Atomic Models

The discovery of the first subatomic particle, the electron, resulted from experiments involving the effects of electricity on matter. In the late 1800s, the cathode ray tube was developed and used in several investigations. A cathode ray tube is a partially evacuated glass tube containing a gas at low pressure. At one end of the tube is a cathode, at the other end, an anode. The cathode and anode are attached to a voltage source. The voltage source creates a current that can be passed through the gas trapped inside. Early experiments showed that the current caused the surface of the tube directly opposite the cathode to glow. It was hypothesized that a stream of particles originating at the cathode and moving toward the anode caused the glow. This stream of particles was called a cathode ray. When a paddle wheel was placed in the tube, it rolled from cathode to anode, which showed that the particles making up the cathode ray had mass. When exposed to a magnetic field, the cathode ray was deflected in the same manner as an electric current, which has a negative charge. Therefore, it was concluded that the particles that compose a cathode ray not only had mass but also a negative charge.

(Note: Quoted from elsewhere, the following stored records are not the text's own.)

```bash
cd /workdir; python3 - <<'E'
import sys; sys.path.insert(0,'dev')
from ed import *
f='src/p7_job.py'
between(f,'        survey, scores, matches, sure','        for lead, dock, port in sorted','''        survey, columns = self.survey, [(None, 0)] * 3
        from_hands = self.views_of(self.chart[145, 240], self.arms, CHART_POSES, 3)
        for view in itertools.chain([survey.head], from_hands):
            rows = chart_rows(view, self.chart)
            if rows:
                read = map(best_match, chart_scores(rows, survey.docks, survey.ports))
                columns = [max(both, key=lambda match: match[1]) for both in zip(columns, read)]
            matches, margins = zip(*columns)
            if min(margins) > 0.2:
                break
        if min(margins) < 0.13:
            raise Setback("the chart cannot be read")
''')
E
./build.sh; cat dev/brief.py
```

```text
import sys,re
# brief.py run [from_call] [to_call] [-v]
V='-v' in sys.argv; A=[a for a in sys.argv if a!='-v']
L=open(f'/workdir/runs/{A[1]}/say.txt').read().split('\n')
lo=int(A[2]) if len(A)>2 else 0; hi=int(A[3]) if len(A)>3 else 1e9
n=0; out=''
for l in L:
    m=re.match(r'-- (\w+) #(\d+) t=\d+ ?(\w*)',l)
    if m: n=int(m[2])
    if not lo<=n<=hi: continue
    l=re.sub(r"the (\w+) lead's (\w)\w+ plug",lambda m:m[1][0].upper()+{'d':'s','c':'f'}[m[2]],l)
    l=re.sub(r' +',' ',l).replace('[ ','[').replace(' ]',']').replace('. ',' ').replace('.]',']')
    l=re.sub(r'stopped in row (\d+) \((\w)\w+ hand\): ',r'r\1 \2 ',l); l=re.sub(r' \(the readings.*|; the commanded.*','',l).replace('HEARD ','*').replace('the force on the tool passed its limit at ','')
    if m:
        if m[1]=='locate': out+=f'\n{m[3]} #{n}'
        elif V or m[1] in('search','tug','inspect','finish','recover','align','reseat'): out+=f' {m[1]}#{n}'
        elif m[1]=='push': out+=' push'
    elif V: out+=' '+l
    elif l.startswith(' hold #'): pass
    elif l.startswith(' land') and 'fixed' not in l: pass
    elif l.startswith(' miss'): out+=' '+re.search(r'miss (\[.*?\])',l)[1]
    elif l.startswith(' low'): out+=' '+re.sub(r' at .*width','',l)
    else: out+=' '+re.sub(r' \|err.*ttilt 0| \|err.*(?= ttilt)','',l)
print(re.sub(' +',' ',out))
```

English physicist Joseph John Thomson (1856–1940) confirmed these findings in 1897. Thomson performed a series of experiments in which he was able to determine the ratio of the charge of the particles that make up the cathode ray to their mass by measuring the deflection of the rays with varying magnetic and electric fields. Thompson performed the same experiments using different metals for the cathode and anode as well as different gases inside the tube. His experiments demonstrated that the amount of deflection could be predicted mathematically. Thomson found that the charge-to-mass ratio was always the same, regardless of the materials used. He then concluded that all cathode rays are made up of the same particles, which were later named electrons by another English physicist, G. Johnstone Stoney (1826–1911).

The American physicist Robert A. Millikan (1868–1953) of the University of Chicago performed experiments that further confirmed Thomson's results. In 1909, he discovered that the mass of one electron is approximately one two-thousandth that of a hydrogen atom through his "oil droplet" experiments. He used x rays to give oil droplets a negative charge. He then sprayed these droplets through an apparatus, allowing them to fall between two electrically charged plates. He varied the charge on the two plates and measured how this change affected the droplets' rate of fall. Using these data, he calculated that the charge of every oil droplet was a multiple of the same number each time, and concluded that this must be the charge of a single electron. Using this number, and Thompson's charge-to-mass ratio, he was able to calculate the mass of one electron. He reasoned that since cathode rays show the same deflection for any gas used, electrons must be present in the atoms of all elements. Since electrons have a negative charge, and all atoms are electrically neutral, there must also be a positive charge present in the atom. Further, because the mass of an electron is so much smaller than that of an entire atom, there must be other particles present in the atom to account for the majority of its mass. These results were the first to show that atoms are indeed divisible and were the basis for the first atomic model.